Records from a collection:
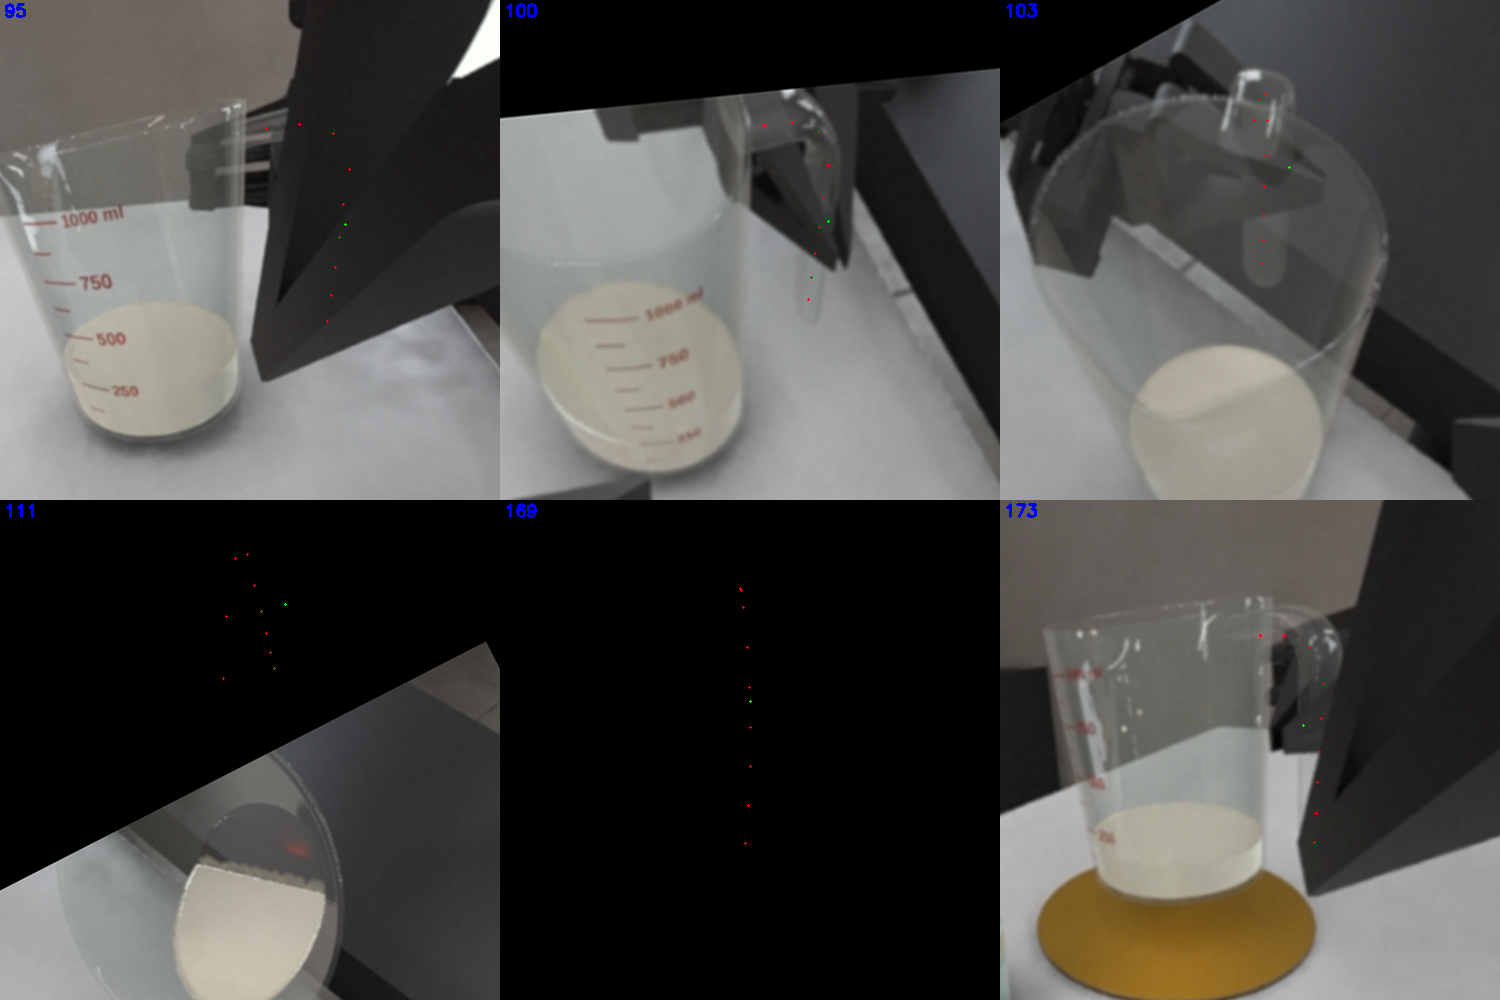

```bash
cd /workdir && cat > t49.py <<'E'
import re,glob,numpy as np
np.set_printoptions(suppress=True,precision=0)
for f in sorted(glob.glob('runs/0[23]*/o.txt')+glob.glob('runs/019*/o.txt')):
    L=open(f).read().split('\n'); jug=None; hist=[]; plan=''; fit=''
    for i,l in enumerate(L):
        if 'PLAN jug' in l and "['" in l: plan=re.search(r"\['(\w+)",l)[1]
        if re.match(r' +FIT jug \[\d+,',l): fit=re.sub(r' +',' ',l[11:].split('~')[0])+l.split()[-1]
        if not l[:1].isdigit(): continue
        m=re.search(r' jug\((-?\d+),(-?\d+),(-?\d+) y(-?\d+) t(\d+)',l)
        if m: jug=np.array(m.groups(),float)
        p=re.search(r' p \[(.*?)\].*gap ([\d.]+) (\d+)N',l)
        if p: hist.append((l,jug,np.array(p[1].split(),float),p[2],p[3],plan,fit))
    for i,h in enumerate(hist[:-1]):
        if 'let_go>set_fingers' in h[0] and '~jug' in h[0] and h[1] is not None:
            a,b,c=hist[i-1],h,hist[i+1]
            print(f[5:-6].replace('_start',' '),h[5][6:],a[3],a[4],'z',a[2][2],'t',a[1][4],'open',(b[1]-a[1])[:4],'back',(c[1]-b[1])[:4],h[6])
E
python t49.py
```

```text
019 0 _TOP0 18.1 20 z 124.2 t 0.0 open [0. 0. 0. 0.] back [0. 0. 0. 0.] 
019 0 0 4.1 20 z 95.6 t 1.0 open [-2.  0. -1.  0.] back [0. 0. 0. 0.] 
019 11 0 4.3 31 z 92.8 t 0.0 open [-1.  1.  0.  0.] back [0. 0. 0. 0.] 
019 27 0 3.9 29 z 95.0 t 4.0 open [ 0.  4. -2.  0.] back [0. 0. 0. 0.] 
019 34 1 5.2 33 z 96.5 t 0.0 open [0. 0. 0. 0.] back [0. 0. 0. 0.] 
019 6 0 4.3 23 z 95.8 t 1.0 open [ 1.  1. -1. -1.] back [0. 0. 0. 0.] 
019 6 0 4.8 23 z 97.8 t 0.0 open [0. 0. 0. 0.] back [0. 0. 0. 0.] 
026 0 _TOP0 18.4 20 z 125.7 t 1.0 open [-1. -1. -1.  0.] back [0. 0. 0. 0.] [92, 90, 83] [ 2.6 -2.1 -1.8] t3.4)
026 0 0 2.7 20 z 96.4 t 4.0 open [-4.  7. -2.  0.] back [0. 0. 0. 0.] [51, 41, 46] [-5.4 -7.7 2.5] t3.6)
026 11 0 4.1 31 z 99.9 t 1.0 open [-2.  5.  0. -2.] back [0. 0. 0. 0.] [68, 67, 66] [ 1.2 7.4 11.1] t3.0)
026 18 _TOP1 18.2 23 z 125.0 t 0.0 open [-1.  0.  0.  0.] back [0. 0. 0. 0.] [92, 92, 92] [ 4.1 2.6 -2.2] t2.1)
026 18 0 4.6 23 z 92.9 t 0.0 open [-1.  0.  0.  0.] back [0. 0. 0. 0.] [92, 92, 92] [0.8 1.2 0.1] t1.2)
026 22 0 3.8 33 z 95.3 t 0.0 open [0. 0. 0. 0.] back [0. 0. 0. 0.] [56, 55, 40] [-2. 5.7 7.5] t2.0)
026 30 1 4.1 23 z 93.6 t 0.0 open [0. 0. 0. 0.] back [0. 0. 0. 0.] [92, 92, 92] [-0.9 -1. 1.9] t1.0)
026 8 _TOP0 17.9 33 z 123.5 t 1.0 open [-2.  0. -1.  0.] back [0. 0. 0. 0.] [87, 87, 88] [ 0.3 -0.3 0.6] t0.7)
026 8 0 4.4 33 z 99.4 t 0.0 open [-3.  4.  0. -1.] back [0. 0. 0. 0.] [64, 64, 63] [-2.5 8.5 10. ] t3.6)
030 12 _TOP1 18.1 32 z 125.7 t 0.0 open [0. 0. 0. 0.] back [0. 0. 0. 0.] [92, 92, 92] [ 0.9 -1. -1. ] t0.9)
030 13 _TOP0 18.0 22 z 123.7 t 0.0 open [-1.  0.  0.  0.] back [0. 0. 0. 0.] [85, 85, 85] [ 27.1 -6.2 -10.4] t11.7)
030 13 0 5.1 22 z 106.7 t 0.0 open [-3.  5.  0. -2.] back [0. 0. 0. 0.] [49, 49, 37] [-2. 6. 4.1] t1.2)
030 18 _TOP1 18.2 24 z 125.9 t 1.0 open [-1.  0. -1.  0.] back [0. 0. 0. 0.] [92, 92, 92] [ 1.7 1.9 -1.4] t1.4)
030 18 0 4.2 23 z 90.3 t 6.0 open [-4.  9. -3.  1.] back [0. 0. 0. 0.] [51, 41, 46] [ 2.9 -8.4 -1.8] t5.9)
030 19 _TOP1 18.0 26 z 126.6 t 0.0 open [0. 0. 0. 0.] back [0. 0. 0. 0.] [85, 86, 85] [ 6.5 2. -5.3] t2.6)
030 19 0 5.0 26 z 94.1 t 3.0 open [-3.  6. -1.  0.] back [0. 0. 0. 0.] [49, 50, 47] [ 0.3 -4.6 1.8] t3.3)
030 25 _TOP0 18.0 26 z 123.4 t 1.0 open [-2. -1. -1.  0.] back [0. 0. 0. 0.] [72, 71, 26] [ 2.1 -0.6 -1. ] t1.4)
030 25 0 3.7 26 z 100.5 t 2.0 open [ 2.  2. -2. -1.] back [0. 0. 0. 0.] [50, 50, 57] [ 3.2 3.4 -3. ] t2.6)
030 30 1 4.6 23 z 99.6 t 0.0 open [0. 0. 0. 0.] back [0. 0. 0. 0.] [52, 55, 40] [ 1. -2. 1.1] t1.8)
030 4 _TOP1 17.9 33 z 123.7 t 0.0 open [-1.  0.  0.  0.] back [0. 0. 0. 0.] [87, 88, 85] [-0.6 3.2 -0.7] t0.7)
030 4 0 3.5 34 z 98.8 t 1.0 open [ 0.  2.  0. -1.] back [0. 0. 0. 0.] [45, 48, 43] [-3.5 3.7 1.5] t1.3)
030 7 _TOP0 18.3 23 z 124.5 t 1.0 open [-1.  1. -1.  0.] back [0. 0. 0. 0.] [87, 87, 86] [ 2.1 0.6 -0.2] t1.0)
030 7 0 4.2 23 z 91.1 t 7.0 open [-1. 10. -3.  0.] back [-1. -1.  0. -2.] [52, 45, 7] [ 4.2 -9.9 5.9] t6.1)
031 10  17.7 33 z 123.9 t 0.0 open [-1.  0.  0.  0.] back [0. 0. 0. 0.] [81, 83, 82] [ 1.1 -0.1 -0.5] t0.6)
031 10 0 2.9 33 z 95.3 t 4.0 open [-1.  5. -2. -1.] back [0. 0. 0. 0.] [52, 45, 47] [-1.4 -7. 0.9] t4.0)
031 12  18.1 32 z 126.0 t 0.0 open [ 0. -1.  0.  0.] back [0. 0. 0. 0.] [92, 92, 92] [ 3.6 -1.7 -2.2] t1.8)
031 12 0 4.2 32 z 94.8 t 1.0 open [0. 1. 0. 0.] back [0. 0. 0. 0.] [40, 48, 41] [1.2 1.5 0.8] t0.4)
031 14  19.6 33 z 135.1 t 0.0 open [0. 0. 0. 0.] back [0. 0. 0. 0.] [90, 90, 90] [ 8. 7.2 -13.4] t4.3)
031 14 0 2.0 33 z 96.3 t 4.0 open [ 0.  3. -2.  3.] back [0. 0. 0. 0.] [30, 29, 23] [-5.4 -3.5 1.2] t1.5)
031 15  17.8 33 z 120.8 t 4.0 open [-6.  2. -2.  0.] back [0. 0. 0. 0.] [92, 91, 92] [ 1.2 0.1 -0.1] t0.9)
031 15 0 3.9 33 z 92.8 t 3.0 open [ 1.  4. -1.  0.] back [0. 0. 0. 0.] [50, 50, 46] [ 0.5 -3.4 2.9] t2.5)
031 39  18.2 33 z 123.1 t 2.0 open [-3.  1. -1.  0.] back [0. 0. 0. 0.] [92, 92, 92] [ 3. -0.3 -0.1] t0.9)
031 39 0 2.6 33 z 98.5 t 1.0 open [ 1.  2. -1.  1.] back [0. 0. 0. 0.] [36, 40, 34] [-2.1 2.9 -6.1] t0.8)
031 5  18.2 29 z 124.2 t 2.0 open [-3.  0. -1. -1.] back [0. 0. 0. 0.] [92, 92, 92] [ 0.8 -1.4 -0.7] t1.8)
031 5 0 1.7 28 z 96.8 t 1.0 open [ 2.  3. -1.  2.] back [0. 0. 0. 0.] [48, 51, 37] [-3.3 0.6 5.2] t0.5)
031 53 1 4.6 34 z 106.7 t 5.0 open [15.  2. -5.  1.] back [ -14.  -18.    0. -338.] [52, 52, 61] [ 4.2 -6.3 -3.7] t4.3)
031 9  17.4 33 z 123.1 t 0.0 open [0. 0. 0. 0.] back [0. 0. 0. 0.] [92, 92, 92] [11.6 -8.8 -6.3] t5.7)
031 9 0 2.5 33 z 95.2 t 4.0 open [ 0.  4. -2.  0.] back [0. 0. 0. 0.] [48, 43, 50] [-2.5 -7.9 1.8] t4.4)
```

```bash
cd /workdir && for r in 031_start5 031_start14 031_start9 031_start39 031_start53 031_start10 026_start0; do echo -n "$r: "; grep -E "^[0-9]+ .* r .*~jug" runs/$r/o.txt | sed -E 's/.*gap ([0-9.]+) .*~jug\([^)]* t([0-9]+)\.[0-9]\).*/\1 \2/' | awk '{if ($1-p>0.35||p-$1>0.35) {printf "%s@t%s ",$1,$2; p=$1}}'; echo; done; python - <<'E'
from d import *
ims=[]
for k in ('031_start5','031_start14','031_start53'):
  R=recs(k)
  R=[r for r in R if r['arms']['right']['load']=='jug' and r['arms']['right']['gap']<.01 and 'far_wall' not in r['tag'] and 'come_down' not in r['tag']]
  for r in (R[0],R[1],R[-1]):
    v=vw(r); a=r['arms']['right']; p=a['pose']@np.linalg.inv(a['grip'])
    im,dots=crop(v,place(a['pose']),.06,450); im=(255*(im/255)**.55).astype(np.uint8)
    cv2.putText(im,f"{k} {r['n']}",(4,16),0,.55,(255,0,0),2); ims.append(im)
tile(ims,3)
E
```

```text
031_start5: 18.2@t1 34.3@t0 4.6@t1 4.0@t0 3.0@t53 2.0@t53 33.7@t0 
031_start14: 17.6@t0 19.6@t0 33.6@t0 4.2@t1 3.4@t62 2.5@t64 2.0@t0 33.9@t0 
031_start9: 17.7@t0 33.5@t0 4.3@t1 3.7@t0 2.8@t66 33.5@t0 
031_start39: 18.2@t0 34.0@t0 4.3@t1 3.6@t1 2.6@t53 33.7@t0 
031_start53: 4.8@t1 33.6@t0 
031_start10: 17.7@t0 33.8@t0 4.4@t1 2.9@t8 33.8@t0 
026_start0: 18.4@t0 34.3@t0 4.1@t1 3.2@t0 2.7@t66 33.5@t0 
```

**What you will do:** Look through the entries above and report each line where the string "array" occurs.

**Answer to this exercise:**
        if m: jug=np.array(m.groups(),float)
        if p: hist.append((l,jug,np.array(p[1].split(),float),p[2],p[3],plan,fit))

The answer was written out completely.